Karina Canellakis: Epic Landscapes

Karina Canellakis: Epic Landscapes

“Music has always had a transportive power for me,” the US conductor Karina Canellakis tells Apple Music Classical. “It can give me the sensation of flying over vast expanses of deep-blue ocean, or convey the loneliness of being mesmerised by a sheen of countless stars in the night sky.
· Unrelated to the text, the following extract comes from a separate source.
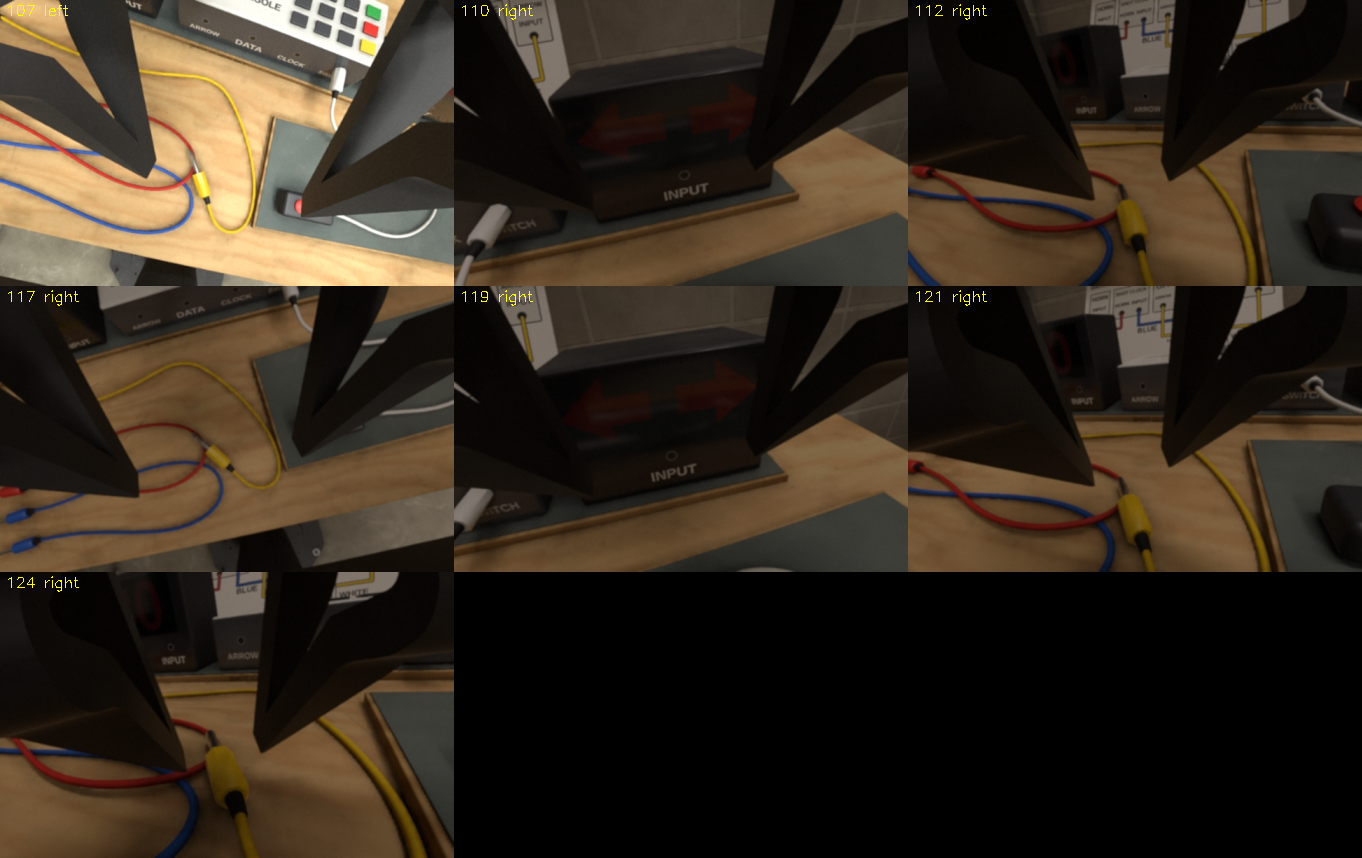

The music I selected here embodies this profound feeling of connection to the wilderness, and expresses an awe for the grandeur and majesty of our planet.” The opening movement of Bartók’s Four Orchestral Pieces, conducted by Canellakis herself, well illustrates this: “Bartók creates a very ethereal atmosphere,” she explains, “much like an enchanted forest with rays of sun peering down through the trees, with rough night winds created by unique textures and combinations of instruments; and there’s spellbinding use of the harp, rolling arpeggios up and down like sunlight playing on the surface of a forest stream.” Canellakis finds a similar quality in Caroline Shaw’s and the swallow: “I’m struck by the immense beauty of Caroline’s writing for a cappella choir,” she says, “the soothing ebb and flow of this group of singers who become one entity, moving like a great body of water.” Meanwhile, the “Adagio” of Mahler’s 10th and final symphony conveys for Canellakis how a creative artist responds to the miracle of existence: “There is no denying the essence of this movement: epic, life-affirming, cutting straight to the core of what it means to have one precious life on this Earth.”